Class NatureInspiredSearchCV¶

sklearn_nature_inspired_algorithms.model_selection.NatureInspiredSearchCV

This class is used for hyper-parameter optimization. Its usage is similiar to the sklearn’s GridSearchCV. The optimization algorithm does several runs, in which it optimizes the population of a certain size for a certain amount of generations. The same parameter combinations are being cached, so it can be beneficial to make more optimization runs.

class NatureInspiredSearchCV(estimator, param_grid, algorithm='hba', population_size=50, max_n_gen=100, runs=3,
             max_stagnating_gen=20, random_state=None, scoring=None, refit=True, verbose=0,
             pre_dispatch='2*n_jobs', error_score=np.nan, return_train_score=True)

Parameters¶

estimator: sklearn estimator object object.
param_grid: dict. Same as for the GridSearchCV.
algorithm: str or NiaPy algorithm object, default=’hba’. Algorithm which will be used for optimization, refer to the List of Supported Algorithms for possible values.
population_size: int, default=50. The number of trained estimators in the population. When the population size is smaller the search will run faster, however, the best result might not be found since the search might stuck in the local optimum <https://en.wikipedia.org/wiki/Local_optimum> quickly. Bigger values slow down the search which can lead to the search being as slow as the grid search (when the population size is equal/close to the number of parameter combinations).
max_n_gen: int, default=100. The maximum number of generations which can be optimized. This value determines when the search will be stopped. If you set this value too low, the search might not start to converge to the optimal solution. However high values can significantly prolong the search. If you set the max_stagnating_gen to a reasonable value, the maximum of max_n_gen should never be reached.
runs: int, default=3. The number of independent optimization runs to be done. Low values will speed up the search, high values will slow it down. The optimization results for individuals (a combination of parameters) are being cached between the runs, so every additional run should be faster than the previous one. Hence the training time does not linearly grow with the number of runs (it grows logarithmically).
max_stagnating_gen: int, default=20. If the score remains unchanged for the number of generations defined by this parameter, the optimization will be stopped for that particular run. Lower values will stop the search faster, higher values prolong the search time. If the algorithm is stagnating for example for 20 generations the optimization time of those 20 generations is not that long, since in most of the algorithms the majority of the population will be the neighbors of the best individual and over time those neighbors will be cached. Higher values also help to prevent being stuck in the local optima. If the value is too high, the algorithm might be stopped by max_n_gen.
random_state: int, default=None. Seed for the random. Set this to some constant if you want to achieve consistent results.
verbose: int, default=0. The level of the logging, possible values: 0, 1, 2.
n_jobs: int, default=None. Number of jobs to run in parallel. None means 1 unless in a joblib.parallel_backend context. -1 means using all processors. This affects the number of jobs when evaluating a model for one _individual_ (for one individual there might be more model evaluations because of cross-validation) not for the whole population - current implementations of nature-inspired algorithms do not support multiprocessing. You will benefit from multiprocessing only if you use cross-validation.

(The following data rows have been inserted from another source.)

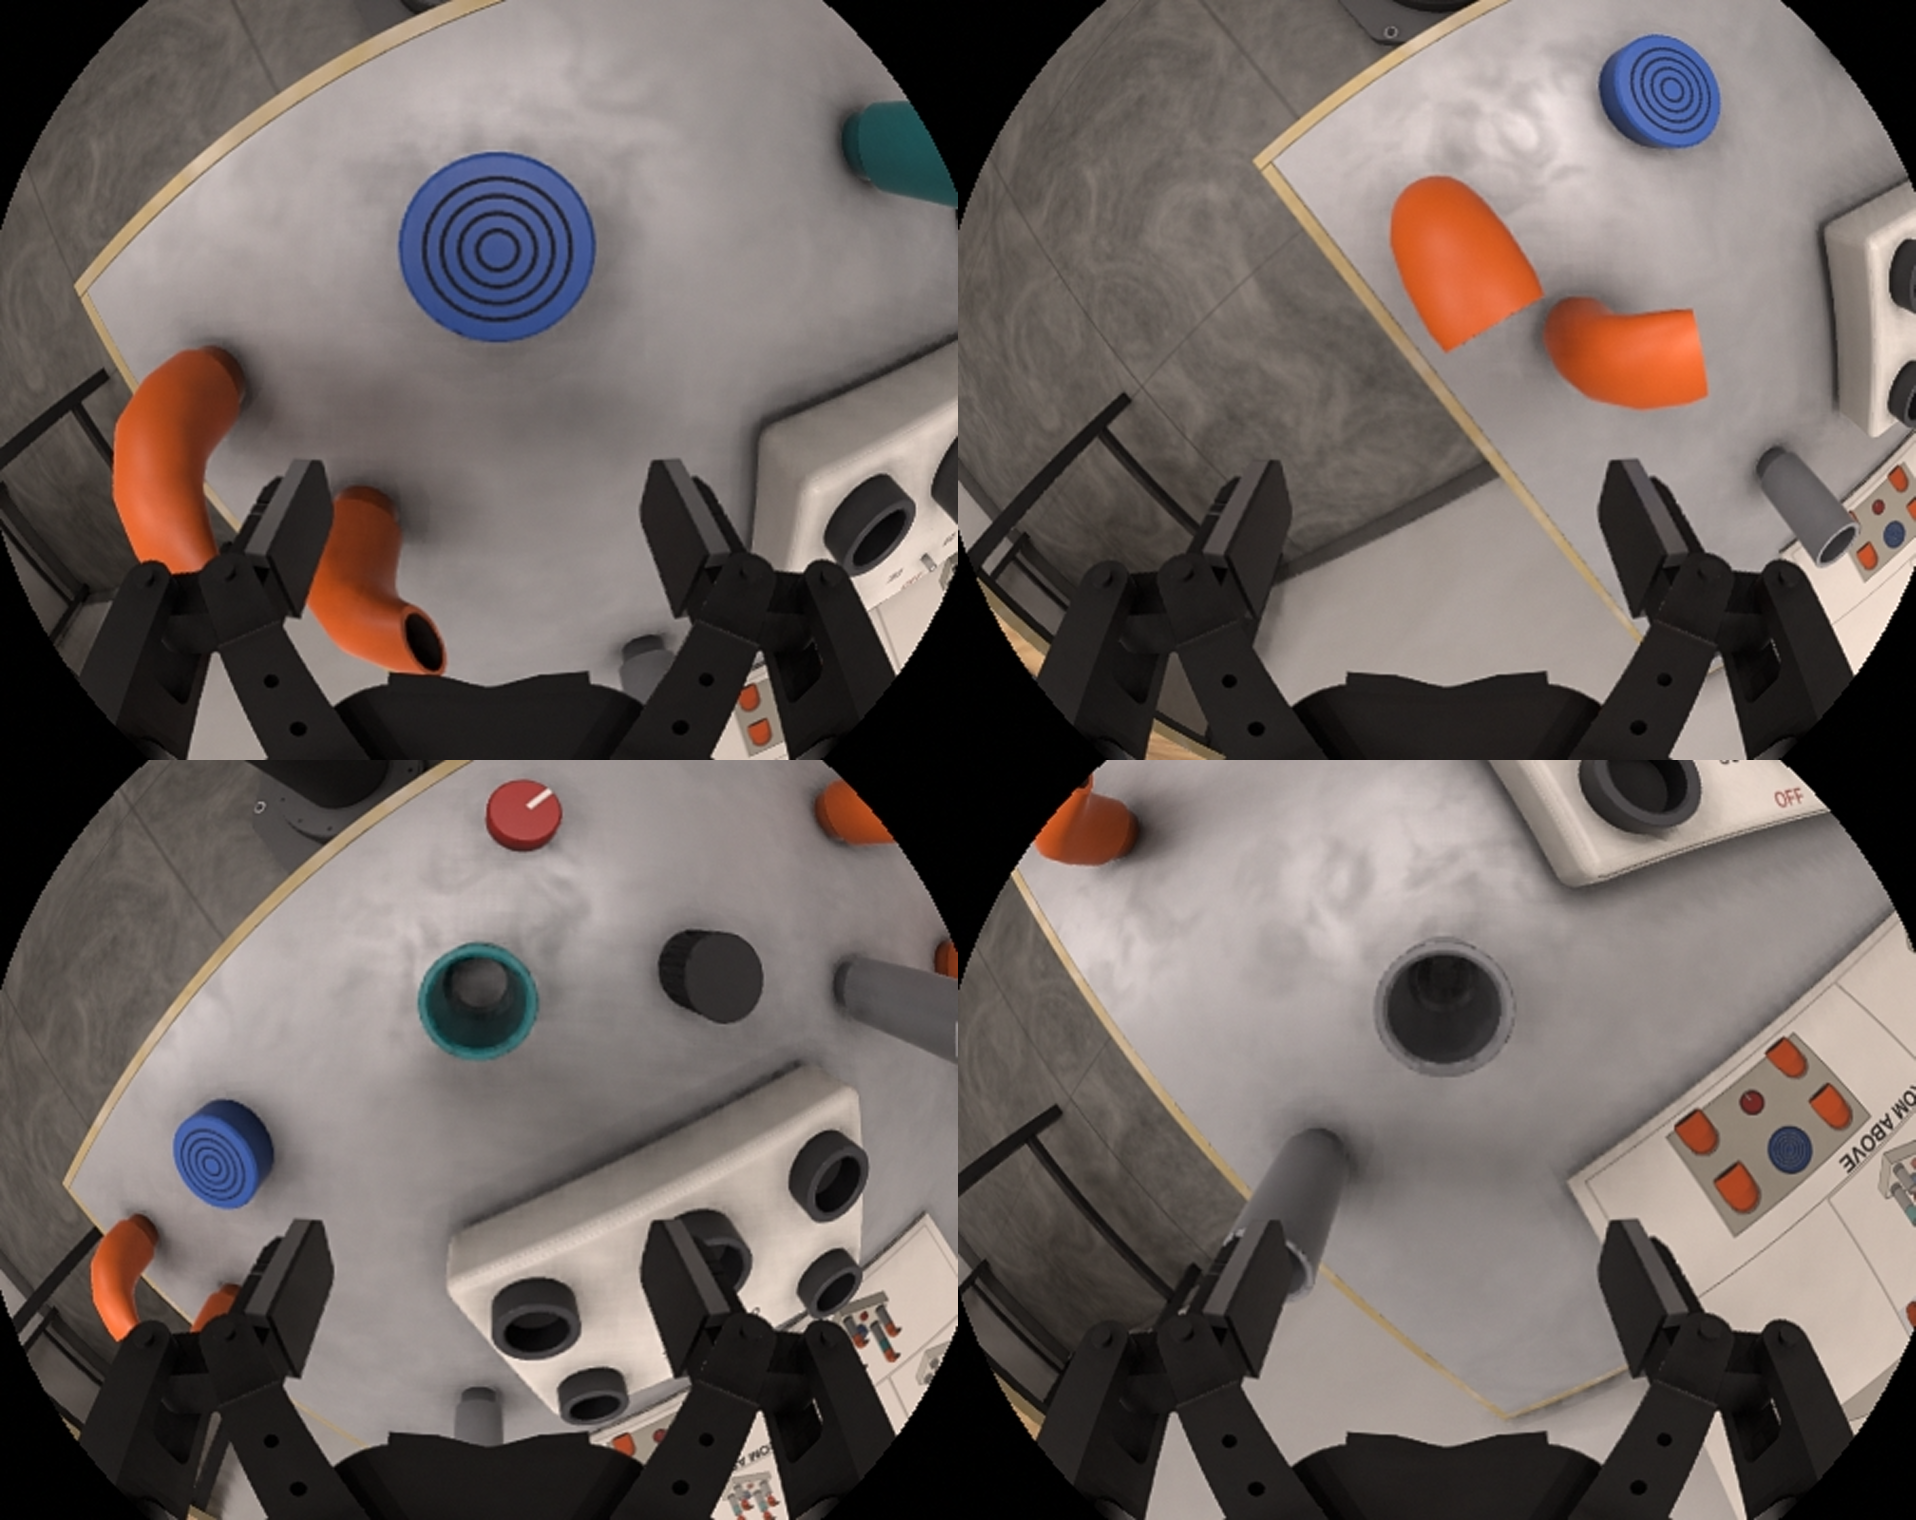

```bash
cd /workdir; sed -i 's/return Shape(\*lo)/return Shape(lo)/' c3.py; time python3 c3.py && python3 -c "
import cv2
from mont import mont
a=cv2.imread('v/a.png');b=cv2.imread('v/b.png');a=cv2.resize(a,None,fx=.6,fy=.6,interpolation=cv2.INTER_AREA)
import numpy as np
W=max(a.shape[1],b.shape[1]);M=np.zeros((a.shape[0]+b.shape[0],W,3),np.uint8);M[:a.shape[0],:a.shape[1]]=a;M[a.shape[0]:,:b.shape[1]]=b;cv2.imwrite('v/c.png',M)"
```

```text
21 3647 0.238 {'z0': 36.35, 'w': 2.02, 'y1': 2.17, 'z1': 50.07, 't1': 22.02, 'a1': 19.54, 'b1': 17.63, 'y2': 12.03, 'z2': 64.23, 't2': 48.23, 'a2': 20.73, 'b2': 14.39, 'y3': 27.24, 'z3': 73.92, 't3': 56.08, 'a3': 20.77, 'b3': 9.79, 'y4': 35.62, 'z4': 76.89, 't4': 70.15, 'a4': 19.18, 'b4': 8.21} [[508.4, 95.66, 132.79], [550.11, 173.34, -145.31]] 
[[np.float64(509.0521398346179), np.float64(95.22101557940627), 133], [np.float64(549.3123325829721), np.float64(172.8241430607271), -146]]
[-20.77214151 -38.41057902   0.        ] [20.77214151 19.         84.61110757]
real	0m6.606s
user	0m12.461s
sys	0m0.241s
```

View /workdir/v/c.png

The following parameters: scoring, refit, verbose, pre_dispatch, error_score, return_train_score, are inherited from sklearn’s BaseSearchCV and are the same as for the GridSearchCV. Refer to the GridSearchCV documentation to find out what they do.

Glossary¶

an individual is a parameter combination which is trained during the optimization run. The results for every invididual are cached between runs.

a population is a group of invididuals in one generation/step of the optimization.

Attributes¶

optimization_logs_: dict. Logs from optimization runs contains scores (fitness) of every individual of the population in each generation.